Elizabeth Janeway, Man's World, Woman's Place: a Study in Social
Mythology (Morrow) 1971, pgs 119-122:
There must have been witches since time began. Shrewish wives and henpecked
husbands appeared as soon as the institution of marriage did, and fairy
tales tell us that ogres and evil stepmothers were haunting figures before
history was written. Dr. Fiels and other anthropologists report that
witch cults still flourish today. All these creatures are aberrant types,
deviates from expected roles. No wonder they persist, for there are always
people who can't fit the patterns prescribed by any society, no matter
how lenient...It is [Dr. Robert Jay] Lipton's hypothesis that 'the shrew',
whenever she appears, is a specific product of social breakdown...
But the very fact that the shrew appears so promtly when shifting social
circumstances call for changes in role behavior should warn us that she
does not represent a true alternative to the old feminine role...

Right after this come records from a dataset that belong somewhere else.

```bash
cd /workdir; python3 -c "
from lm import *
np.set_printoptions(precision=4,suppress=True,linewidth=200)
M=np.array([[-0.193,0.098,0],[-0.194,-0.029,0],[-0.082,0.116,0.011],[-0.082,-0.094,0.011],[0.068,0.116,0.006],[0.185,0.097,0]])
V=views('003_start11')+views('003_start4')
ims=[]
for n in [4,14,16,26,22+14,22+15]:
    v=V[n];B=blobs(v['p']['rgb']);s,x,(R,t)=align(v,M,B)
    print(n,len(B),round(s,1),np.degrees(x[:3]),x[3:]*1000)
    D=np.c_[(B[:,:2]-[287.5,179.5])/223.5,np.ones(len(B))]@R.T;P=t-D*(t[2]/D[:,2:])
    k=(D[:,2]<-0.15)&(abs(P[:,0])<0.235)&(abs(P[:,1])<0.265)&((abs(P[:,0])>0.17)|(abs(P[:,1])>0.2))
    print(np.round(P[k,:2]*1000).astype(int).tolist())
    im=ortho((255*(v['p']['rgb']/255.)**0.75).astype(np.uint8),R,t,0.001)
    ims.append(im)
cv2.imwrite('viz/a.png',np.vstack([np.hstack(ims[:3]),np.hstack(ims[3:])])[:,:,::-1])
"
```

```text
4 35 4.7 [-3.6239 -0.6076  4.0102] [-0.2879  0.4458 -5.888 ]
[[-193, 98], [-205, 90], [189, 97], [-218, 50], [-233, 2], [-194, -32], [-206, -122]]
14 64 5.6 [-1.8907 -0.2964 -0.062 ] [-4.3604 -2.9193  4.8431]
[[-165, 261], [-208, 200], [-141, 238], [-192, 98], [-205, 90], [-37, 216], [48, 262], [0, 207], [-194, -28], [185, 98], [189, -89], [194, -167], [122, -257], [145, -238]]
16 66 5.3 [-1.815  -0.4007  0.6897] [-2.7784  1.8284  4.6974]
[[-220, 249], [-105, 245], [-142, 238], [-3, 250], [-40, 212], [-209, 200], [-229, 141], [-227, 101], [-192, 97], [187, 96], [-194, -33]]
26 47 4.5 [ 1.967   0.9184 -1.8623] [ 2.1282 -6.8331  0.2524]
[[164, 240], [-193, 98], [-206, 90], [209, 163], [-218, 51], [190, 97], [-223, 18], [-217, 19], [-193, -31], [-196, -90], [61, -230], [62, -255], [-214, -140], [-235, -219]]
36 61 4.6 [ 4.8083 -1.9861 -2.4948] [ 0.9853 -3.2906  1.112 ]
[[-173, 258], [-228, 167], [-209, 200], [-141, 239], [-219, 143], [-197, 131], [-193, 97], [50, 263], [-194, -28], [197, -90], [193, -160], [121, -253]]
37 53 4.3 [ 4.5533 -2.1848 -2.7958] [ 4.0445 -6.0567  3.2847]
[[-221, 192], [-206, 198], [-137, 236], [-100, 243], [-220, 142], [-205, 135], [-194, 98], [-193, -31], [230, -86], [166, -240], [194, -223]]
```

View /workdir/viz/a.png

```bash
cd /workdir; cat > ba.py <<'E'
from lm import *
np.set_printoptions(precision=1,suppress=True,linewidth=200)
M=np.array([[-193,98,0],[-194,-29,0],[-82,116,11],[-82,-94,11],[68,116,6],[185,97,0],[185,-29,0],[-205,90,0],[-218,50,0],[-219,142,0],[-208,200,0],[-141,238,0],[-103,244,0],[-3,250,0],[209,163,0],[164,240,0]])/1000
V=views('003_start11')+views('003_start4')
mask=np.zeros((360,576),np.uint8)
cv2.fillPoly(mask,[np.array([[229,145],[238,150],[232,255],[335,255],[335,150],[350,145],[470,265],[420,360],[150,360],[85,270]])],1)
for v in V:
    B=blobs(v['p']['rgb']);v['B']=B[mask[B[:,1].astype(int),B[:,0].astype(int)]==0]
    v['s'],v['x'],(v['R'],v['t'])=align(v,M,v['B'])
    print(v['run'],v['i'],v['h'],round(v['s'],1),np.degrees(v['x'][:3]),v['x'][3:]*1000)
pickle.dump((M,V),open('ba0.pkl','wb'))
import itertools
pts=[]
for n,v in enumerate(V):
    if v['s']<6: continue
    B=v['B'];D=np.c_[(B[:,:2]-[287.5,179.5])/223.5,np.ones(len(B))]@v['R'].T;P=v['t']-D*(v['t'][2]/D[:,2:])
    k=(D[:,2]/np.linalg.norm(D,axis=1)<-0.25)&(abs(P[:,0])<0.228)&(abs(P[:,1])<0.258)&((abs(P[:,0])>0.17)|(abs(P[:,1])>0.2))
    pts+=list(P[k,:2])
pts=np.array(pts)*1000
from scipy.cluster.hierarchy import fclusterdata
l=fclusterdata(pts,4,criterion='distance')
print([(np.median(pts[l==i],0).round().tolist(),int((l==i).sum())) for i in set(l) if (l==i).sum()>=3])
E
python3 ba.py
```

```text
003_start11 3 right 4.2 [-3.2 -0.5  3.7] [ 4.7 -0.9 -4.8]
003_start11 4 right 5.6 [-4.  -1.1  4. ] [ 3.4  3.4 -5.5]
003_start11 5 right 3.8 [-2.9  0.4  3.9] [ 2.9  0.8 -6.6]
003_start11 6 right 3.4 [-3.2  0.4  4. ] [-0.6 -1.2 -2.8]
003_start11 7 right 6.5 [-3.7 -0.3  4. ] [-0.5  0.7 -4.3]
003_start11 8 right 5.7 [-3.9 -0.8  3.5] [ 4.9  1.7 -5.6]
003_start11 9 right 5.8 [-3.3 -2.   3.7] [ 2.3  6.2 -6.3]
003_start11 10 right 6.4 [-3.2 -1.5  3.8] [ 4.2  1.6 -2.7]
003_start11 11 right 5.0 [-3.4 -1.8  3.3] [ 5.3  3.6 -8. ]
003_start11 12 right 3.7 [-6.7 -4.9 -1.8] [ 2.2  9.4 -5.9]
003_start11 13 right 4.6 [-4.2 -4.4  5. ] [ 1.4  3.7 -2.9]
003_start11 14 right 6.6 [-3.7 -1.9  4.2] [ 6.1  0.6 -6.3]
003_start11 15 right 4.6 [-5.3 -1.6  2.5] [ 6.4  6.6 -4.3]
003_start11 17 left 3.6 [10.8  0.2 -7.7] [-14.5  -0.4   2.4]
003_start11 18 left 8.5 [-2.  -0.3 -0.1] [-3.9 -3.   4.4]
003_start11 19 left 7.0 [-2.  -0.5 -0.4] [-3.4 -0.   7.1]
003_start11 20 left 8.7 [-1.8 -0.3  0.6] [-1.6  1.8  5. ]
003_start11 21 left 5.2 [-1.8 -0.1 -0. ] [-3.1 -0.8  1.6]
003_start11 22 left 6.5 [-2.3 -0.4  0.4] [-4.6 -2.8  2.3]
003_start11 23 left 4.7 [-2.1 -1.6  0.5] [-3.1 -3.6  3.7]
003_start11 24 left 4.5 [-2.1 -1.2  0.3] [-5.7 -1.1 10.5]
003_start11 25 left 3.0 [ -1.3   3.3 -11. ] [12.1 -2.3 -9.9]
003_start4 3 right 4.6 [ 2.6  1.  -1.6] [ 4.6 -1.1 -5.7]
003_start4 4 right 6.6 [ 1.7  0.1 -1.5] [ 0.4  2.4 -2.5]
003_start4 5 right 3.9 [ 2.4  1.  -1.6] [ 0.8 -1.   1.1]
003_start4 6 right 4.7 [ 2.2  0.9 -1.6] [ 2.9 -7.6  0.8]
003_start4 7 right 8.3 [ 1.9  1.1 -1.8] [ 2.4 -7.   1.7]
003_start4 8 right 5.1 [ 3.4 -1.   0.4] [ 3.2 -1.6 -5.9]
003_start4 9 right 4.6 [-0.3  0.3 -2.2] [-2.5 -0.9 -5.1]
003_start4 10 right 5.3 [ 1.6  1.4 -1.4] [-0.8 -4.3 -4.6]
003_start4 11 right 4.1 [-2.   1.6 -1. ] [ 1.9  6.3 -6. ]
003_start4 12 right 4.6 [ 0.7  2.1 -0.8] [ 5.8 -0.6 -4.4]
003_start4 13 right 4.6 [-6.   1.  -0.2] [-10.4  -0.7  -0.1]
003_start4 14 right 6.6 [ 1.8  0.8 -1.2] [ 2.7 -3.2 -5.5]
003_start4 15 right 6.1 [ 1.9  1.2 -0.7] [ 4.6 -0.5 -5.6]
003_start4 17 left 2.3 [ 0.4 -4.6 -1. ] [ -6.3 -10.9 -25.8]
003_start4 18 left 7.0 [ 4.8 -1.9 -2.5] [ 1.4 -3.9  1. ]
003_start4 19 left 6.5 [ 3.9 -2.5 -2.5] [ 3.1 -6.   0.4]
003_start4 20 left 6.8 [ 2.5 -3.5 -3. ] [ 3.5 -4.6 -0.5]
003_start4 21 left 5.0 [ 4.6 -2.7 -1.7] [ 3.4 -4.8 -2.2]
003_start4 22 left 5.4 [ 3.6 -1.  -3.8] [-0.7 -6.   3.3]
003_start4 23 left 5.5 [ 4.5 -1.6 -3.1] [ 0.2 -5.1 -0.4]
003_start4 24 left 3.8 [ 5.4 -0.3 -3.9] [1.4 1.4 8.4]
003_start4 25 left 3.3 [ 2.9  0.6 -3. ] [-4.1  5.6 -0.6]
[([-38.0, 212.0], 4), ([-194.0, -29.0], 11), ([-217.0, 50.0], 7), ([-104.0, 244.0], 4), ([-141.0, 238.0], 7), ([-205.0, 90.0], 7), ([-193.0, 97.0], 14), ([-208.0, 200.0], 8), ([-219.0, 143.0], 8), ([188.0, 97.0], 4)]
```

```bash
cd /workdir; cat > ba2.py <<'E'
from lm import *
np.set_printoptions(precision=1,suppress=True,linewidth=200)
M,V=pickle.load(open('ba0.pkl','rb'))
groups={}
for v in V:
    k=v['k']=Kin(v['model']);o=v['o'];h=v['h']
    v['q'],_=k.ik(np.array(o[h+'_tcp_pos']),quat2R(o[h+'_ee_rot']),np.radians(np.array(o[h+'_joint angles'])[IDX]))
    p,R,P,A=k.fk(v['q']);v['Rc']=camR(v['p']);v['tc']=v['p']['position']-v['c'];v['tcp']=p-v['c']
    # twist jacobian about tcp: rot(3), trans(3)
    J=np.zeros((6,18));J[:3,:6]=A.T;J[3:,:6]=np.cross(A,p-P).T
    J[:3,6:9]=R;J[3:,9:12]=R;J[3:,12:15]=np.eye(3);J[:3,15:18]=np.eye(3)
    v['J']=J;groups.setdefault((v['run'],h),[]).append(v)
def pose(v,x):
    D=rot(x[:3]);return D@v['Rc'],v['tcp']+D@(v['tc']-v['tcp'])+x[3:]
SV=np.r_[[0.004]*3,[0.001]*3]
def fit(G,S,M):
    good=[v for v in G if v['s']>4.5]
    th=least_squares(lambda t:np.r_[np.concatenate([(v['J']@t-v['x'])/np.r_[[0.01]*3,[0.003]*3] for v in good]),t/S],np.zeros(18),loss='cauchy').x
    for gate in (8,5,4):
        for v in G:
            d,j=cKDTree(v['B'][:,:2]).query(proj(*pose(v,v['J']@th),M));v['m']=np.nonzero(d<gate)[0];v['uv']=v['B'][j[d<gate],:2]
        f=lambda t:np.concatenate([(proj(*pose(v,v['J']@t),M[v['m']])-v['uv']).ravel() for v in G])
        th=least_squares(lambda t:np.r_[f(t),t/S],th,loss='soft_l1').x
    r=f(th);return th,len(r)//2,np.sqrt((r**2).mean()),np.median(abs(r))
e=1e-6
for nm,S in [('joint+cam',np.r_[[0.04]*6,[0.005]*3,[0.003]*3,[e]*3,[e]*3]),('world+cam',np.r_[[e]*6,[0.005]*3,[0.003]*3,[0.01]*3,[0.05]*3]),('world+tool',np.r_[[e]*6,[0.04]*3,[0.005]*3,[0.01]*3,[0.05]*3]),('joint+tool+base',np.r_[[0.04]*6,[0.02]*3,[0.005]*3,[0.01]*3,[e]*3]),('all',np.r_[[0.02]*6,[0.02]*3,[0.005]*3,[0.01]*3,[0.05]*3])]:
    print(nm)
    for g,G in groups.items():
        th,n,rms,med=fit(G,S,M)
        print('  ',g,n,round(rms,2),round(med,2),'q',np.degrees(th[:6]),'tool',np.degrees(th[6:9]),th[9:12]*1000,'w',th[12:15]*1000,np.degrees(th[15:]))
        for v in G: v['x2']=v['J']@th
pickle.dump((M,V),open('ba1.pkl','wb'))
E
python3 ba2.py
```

With no one to please or beguile into acting for her, she must act for
herself. In turning away from her old role, she reverses it in a total
looking-glass shift to its opposite, with the idea that if the old ways
won't work, she'll get as far from them as she can...
As for the other participants in the relationship, we can understand their
contribution to the negative role of shrew easily enough if we consider
that what is happening is what they have always feared. The myth of female
power is supplanting the myth of female weakness.